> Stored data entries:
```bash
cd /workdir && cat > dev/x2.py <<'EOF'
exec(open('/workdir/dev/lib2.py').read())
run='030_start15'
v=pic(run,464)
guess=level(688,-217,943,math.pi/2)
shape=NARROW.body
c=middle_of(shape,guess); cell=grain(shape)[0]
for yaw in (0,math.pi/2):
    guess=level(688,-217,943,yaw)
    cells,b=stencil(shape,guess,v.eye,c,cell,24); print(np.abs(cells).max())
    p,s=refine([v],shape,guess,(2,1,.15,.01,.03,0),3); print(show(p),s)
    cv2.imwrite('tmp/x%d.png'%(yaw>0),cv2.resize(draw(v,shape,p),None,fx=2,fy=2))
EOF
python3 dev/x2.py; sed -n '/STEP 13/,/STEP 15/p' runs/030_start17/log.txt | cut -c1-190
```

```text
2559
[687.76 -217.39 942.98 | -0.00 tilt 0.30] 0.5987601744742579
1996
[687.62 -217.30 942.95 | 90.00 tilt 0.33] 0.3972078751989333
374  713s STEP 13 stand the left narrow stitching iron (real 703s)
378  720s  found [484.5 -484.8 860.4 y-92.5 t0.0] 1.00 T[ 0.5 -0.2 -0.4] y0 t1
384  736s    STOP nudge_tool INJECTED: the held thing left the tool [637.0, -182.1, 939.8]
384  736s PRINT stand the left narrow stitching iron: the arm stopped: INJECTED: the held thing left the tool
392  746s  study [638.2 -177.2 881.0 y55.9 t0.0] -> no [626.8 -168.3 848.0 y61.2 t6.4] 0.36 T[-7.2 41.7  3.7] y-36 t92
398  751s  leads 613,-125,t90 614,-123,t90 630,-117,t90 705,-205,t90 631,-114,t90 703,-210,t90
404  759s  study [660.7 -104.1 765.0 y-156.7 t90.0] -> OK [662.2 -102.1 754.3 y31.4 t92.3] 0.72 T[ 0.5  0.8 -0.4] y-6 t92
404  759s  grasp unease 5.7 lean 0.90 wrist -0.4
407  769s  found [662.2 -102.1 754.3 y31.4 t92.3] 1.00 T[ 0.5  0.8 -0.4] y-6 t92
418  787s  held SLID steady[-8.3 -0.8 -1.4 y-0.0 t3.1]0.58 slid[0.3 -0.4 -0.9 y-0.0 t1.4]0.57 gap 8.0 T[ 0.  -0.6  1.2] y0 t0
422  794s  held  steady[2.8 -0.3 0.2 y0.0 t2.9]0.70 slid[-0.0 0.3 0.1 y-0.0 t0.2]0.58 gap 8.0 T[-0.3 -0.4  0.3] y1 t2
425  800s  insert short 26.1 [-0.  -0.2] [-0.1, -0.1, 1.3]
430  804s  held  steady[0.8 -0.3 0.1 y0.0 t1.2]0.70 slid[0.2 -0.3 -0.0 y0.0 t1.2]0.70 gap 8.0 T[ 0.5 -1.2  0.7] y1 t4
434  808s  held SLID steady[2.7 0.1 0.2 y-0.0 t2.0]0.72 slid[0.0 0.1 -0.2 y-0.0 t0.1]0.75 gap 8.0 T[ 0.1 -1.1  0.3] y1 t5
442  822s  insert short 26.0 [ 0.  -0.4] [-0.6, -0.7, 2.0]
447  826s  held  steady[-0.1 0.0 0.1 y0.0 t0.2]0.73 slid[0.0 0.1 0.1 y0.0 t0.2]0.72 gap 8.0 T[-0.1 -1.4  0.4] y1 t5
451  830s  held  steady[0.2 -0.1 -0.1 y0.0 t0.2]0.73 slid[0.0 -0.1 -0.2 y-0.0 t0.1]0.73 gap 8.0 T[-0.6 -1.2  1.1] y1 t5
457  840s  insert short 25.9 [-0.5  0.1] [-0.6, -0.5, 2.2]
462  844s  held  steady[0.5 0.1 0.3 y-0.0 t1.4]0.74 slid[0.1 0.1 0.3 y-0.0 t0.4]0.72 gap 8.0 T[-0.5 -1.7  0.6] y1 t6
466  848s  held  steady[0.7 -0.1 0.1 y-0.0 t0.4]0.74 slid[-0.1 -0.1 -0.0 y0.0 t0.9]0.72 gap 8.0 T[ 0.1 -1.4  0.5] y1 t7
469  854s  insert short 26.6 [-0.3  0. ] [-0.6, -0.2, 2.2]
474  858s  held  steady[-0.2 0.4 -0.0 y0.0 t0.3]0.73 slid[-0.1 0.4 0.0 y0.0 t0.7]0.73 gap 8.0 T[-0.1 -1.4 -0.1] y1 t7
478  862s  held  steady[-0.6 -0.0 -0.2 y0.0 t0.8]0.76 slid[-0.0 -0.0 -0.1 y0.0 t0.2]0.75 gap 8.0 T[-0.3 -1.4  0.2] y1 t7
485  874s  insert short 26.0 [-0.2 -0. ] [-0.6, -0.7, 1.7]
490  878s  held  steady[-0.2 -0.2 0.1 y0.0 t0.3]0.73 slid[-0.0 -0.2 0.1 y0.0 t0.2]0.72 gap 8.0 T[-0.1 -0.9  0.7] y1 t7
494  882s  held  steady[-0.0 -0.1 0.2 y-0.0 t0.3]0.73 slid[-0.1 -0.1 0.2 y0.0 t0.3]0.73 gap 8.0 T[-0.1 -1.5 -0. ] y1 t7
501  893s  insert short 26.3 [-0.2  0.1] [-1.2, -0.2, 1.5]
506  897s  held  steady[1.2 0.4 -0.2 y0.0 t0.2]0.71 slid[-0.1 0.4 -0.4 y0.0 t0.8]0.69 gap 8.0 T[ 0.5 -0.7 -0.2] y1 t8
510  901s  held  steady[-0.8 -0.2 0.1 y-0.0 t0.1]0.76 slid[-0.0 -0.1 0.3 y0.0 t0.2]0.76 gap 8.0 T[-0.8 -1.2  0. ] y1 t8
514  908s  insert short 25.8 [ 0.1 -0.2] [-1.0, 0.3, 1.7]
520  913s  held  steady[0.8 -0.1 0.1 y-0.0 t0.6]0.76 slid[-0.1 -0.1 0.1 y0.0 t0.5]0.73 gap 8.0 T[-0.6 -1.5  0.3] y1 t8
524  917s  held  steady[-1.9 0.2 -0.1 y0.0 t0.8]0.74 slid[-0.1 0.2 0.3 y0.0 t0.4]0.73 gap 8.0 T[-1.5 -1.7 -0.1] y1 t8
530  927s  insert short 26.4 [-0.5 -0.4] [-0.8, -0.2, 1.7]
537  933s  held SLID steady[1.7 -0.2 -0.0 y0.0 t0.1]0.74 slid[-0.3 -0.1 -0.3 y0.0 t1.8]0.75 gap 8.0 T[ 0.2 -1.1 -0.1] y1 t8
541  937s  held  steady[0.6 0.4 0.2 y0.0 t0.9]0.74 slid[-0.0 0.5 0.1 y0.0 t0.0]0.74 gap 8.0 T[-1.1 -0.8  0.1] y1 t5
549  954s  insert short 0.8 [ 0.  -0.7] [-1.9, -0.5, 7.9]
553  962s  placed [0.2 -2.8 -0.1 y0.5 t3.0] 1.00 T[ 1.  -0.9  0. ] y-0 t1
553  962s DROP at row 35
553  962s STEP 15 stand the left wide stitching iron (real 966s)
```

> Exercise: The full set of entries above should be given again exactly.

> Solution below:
```bash
cd /workdir && cat > dev/x2.py <<'EOF'
exec(open('/workdir/dev/lib2.py').read())
run='030_start15'
v=pic(run,464)
guess=level(688,-217,943,math.pi/2)
shape=NARROW.body
c=middle_of(shape,guess); cell=grain(shape)[0]
for yaw in (0,math.pi/2):
    guess=level(688,-217,943,yaw)
    cells,b=stencil(shape,guess,v.eye,c,cell,24); print(np.abs(cells).max())
    p,s=refine([v],shape,guess,(2,1,.15,.01,.03,0),3); print(show(p),s)
    cv2.imwrite('tmp/x%d.png'%(yaw>0),cv2.resize(draw(v,shape,p),None,fx=2,fy=2))
EOF
python3 dev/x2.py; sed -n '/STEP 13/,/STEP 15/p' runs/030_start17/log.txt | cut -c1-190
```

```text
2559
[687.76 -217.39 942.98 | -0.00 tilt 0.30] 0.5987601744742579
1996
[687.62 -217.30 942.95 | 90.00 tilt 0.33] 0.3972078751989333
374  713s STEP 13 stand the left narrow stitching iron (real 703s)
378  720s  found [484.5 -484.8 860.4 y-92.5 t0.0] 1.00 T[ 0.5 -0.2 -0.4] y0 t1
384  736s    STOP nudge_tool INJECTED: the held thing left the tool [637.0, -182.1, 939.8]
384  736s PRINT stand the left narrow stitching iron: the arm stopped: INJECTED: the held thing left the tool
392  746s  study [638.2 -177.2 881.0 y55.9 t0.0] -> no [626.8 -168.3 848.0 y61.2 t6.4] 0.36 T[-7.2 41.7  3.7] y-36 t92
398  751s  leads 613,-125,t90 614,-123,t90 630,-117,t90 705,-205,t90 631,-114,t90 703,-210,t90
404  759s  study [660.7 -104.1 765.0 y-156.7 t90.0] -> OK [662.2 -102.1 754.3 y31.4 t92.3] 0.72 T[ 0.5  0.8 -0.4] y-6 t92
404  759s  grasp unease 5.7 lean 0.90 wrist -0.4
407  769s  found [662.2 -102.1 754.3 y31.4 t92.3] 1.00 T[ 0.5  0.8 -0.4] y-6 t92
418  787s  held SLID steady[-8.3 -0.8 -1.4 y-0.0 t3.1]0.58 slid[0.3 -0.4 -0.9 y-0.0 t1.4]0.57 gap 8.0 T[ 0.  -0.6  1.2] y0 t0
422  794s  held  steady[2.8 -0.3 0.2 y0.0 t2.9]0.70 slid[-0.0 0.3 0.1 y-0.0 t0.2]0.58 gap 8.0 T[-0.3 -0.4  0.3] y1 t2
425  800s  insert short 26.1 [-0.  -0.2] [-0.1, -0.1, 1.3]
430  804s  held  steady[0.8 -0.3 0.1 y0.0 t1.2]0.70 slid[0.2 -0.3 -0.0 y0.0 t1.2]0.70 gap 8.0 T[ 0.5 -1.2  0.7] y1 t4
434  808s  held SLID steady[2.7 0.1 0.2 y-0.0 t2.0]0.72 slid[0.0 0.1 -0.2 y-0.0 t0.1]0.75 gap 8.0 T[ 0.1 -1.1  0.3] y1 t5
442  822s  insert short 26.0 [ 0.  -0.4] [-0.6, -0.7, 2.0]
447  826s  held  steady[-0.1 0.0 0.1 y0.0 t0.2]0.73 slid[0.0 0.1 0.1 y0.0 t0.2]0.72 gap 8.0 T[-0.1 -1.4  0.4] y1 t5
451  830s  held  steady[0.2 -0.1 -0.1 y0.0 t0.2]0.73 slid[0.0 -0.1 -0.2 y-0.0 t0.1]0.73 gap 8.0 T[-0.6 -1.2  1.1] y1 t5
457  840s  insert short 25.9 [-0.5  0.1] [-0.6, -0.5, 2.2]
462  844s  held  steady[0.5 0.1 0.3 y-0.0 t1.4]0.74 slid[0.1 0.1 0.3 y-0.0 t0.4]0.72 gap 8.0 T[-0.5 -1.7  0.6] y1 t6
466  848s  held  steady[0.7 -0.1 0.1 y-0.0 t0.4]0.74 slid[-0.1 -0.1 -0.0 y0.0 t0.9]0.72 gap 8.0 T[ 0.1 -1.4  0.5] y1 t7
469  854s  insert short 26.6 [-0.3  0. ] [-0.6, -0.2, 2.2]
474  858s  held  steady[-0.2 0.4 -0.0 y0.0 t0.3]0.73 slid[-0.1 0.4 0.0 y0.0 t0.7]0.73 gap 8.0 T[-0.1 -1.4 -0.1] y1 t7
478  862s  held  steady[-0.6 -0.0 -0.2 y0.0 t0.8]0.76 slid[-0.0 -0.0 -0.1 y0.0 t0.2]0.75 gap 8.0 T[-0.3 -1.4  0.2] y1 t7
485  874s  insert short 26.0 [-0.2 -0. ] [-0.6, -0.7, 1.7]
490  878s  held  steady[-0.2 -0.2 0.1 y0.0 t0.3]0.73 slid[-0.0 -0.2 0.1 y0.0 t0.2]0.72 gap 8.0 T[-0.1 -0.9  0.7] y1 t7
494  882s  held  steady[-0.0 -0.1 0.2 y-0.0 t0.3]0.73 slid[-0.1 -0.1 0.2 y0.0 t0.3]0.73 gap 8.0 T[-0.1 -1.5 -0. ] y1 t7
501  893s  insert short 26.3 [-0.2  0.1] [-1.2, -0.2, 1.5]
506  897s  held  steady[1.2 0.4 -0.2 y0.0 t0.2]0.71 slid[-0.1 0.4 -0.4 y0.0 t0.8]0.69 gap 8.0 T[ 0.5 -0.7 -0.2] y1 t8
510  901s  held  steady[-0.8 -0.2 0.1 y-0.0 t0.1]0.76 slid[-0.0 -0.1 0.3 y0.0 t0.2]0.76 gap 8.0 T[-0.8 -1.2  0. ] y1 t8
514  908s  insert short 25.8 [ 0.1 -0.2] [-1.0, 0.3, 1.7]
520  913s  held  steady[0.8 -0.1 0.1 y-0.0 t0.6]0.76 slid[-0.1 -0.1 0.1 y0.0 t0.5]0.73 gap 8.0 T[-0.6 -1.5  0.3] y1 t8
524  917s  held  steady[-1.9 0.2 -0.1 y0.0 t0.8]0.74 slid[-0.1 0.2 0.3 y0.0 t0.4]0.73 gap 8.0 T[-1.5 -1.7 -0.1] y1 t8
530  927s  insert short 26.4 [-0.5 -0.4] [-0.8, -0.2, 1.7]
537  933s  held SLID steady[1.7 -0.2 -0.0 y0.0 t0.1]0.74 slid[-0.3 -0.1 -0.3 y0.0 t1.8]0.75 gap 8.0 T[ 0.2 -1.1 -0.1] y1 t8
541  937s  held  steady[0.6 0.4 0.2 y0.0 t0.9]0.74 slid[-0.0 0.5 0.1 y0.0 t0.0]0.74 gap 8.0 T[-1.1 -0.8  0.1] y1 t5
549  954s  insert short 0.8 [ 0.  -0.7] [-1.9, -0.5, 7.9]
553  962s  placed [0.2 -2.8 -0.1 y0.5 t3.0] 1.00 T[ 1.  -0.9  0. ] y-0 t1
553  962s DROP at row 35
553  962s STEP 15 stand the left wide stitching iron (real 966s)
```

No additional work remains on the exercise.